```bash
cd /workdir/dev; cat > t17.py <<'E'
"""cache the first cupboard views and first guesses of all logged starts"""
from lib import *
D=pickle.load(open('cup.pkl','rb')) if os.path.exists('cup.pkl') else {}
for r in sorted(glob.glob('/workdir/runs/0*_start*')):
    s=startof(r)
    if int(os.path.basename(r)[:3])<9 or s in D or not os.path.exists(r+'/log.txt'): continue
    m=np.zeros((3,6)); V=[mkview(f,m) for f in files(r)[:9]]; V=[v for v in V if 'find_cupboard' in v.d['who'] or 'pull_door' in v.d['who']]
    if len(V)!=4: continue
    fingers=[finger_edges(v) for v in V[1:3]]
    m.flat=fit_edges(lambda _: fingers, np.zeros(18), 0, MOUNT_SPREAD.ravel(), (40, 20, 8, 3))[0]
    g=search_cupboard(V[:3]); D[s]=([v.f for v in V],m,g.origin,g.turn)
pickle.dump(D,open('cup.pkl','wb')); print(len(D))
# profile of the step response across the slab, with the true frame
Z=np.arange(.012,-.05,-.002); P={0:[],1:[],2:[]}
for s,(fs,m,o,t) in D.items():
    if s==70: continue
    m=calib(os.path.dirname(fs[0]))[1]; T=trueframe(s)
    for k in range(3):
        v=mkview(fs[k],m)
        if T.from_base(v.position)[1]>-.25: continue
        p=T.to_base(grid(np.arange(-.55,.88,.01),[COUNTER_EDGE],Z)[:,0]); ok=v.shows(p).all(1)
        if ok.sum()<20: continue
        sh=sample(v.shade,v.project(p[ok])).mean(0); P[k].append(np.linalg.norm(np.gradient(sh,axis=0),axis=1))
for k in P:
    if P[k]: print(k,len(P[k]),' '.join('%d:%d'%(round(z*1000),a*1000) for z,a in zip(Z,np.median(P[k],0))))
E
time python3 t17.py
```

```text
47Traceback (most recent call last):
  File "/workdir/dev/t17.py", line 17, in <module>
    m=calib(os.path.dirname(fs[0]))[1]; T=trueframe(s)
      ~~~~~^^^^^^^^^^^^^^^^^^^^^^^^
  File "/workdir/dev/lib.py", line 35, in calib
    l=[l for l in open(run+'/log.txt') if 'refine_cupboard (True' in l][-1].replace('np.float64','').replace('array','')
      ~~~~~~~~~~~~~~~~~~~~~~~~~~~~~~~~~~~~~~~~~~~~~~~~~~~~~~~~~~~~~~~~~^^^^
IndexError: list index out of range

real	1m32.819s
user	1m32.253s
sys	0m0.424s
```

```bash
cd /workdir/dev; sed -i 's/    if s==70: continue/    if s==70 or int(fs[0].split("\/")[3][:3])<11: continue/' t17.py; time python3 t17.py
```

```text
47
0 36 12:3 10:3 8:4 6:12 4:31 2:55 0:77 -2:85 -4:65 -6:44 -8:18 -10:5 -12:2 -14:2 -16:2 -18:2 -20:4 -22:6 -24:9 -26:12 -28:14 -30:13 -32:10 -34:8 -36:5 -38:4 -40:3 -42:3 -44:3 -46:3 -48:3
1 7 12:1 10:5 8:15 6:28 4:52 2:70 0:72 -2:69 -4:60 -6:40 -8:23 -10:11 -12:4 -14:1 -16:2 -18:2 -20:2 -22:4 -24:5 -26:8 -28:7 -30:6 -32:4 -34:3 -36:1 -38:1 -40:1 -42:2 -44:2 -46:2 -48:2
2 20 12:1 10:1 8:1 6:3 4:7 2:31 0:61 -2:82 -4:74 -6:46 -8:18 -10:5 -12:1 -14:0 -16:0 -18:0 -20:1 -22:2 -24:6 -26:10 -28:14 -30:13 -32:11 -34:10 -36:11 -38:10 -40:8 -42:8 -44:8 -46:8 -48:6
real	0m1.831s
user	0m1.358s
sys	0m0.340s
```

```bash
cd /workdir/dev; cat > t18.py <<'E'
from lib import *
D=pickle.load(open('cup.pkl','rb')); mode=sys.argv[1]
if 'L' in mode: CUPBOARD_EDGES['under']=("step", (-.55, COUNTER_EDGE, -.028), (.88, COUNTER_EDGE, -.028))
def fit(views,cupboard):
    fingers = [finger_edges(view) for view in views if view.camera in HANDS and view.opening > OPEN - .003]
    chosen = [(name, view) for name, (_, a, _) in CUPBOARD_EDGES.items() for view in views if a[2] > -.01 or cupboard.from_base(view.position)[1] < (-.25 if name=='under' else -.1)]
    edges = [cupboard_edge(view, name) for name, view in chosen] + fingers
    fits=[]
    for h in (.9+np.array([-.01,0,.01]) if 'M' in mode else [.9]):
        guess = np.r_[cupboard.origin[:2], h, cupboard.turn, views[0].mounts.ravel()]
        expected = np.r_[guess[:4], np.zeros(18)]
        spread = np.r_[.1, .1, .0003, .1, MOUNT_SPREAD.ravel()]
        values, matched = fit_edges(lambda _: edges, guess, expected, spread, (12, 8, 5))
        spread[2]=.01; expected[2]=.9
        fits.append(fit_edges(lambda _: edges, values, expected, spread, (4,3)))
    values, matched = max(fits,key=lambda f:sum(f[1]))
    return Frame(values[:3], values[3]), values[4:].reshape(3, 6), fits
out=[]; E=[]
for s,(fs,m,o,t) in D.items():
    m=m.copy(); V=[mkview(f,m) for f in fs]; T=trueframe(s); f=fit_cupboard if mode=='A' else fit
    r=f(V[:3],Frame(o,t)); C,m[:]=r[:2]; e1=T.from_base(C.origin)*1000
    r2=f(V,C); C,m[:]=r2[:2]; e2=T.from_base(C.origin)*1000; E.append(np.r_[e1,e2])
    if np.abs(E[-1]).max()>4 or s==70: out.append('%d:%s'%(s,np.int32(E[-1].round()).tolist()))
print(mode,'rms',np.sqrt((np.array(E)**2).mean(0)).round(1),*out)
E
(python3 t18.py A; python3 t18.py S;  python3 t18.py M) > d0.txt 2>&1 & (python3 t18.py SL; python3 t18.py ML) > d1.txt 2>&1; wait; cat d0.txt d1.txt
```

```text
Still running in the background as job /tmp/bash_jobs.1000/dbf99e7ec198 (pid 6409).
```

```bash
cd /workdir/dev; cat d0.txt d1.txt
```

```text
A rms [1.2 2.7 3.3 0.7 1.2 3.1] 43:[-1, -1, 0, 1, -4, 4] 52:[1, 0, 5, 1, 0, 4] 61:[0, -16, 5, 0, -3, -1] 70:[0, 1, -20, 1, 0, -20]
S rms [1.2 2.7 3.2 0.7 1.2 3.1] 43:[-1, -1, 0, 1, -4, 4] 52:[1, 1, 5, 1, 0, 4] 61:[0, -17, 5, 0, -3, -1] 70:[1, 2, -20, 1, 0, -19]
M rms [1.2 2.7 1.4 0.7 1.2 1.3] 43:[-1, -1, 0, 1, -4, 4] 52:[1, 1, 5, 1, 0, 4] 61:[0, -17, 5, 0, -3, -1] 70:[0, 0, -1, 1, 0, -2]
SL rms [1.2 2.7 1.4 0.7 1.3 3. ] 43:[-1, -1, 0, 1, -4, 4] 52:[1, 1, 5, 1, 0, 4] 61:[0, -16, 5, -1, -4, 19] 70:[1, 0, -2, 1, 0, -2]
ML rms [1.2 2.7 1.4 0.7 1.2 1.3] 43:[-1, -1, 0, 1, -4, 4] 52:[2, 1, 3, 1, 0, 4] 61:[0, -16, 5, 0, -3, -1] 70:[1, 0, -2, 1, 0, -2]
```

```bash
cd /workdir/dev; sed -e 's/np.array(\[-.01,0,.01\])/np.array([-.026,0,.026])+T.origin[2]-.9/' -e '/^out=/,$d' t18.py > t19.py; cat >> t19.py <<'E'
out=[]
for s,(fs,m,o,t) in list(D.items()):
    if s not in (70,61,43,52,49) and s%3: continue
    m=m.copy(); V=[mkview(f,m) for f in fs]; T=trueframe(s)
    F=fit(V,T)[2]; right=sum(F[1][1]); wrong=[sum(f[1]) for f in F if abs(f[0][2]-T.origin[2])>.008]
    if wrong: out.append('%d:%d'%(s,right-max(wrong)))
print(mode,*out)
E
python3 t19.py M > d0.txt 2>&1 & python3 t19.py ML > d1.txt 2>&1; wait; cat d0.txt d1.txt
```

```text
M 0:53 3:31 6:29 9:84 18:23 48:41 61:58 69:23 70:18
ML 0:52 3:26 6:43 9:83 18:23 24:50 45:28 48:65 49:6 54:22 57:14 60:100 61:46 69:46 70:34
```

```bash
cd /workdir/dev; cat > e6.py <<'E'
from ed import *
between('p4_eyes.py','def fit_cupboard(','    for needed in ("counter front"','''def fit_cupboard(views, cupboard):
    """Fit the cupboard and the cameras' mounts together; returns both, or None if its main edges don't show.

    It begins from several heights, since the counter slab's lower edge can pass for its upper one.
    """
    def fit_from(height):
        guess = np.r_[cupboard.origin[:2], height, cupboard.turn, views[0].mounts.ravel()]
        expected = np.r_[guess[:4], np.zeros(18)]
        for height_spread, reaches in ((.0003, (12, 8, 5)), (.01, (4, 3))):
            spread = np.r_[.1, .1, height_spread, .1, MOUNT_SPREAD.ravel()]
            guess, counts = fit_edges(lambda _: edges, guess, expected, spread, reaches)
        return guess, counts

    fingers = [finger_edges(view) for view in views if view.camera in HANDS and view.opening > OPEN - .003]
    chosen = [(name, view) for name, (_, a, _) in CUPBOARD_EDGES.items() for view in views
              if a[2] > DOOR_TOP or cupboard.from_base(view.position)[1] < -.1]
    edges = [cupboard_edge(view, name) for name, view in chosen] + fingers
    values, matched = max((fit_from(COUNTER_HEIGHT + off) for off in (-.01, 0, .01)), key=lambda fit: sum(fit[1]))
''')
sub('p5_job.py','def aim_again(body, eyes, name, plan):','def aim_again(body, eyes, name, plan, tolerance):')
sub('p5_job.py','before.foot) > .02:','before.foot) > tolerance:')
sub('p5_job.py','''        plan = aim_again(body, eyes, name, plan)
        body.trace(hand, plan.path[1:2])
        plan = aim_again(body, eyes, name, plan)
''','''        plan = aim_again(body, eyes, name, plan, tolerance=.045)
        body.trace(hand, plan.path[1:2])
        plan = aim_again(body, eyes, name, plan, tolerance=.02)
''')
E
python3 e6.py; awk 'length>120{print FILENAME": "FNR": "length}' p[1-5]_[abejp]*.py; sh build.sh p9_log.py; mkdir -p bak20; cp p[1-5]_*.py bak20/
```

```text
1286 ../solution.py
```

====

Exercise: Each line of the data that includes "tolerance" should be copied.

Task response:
sub('p5_job.py','def aim_again(body, eyes, name, plan):','def aim_again(body, eyes, name, plan, tolerance):')
sub('p5_job.py','before.foot) > .02:','before.foot) > tolerance:')
''','''        plan = aim_again(body, eyes, name, plan, tolerance=.045)
        plan = aim_again(body, eyes, name, plan, tolerance=.02)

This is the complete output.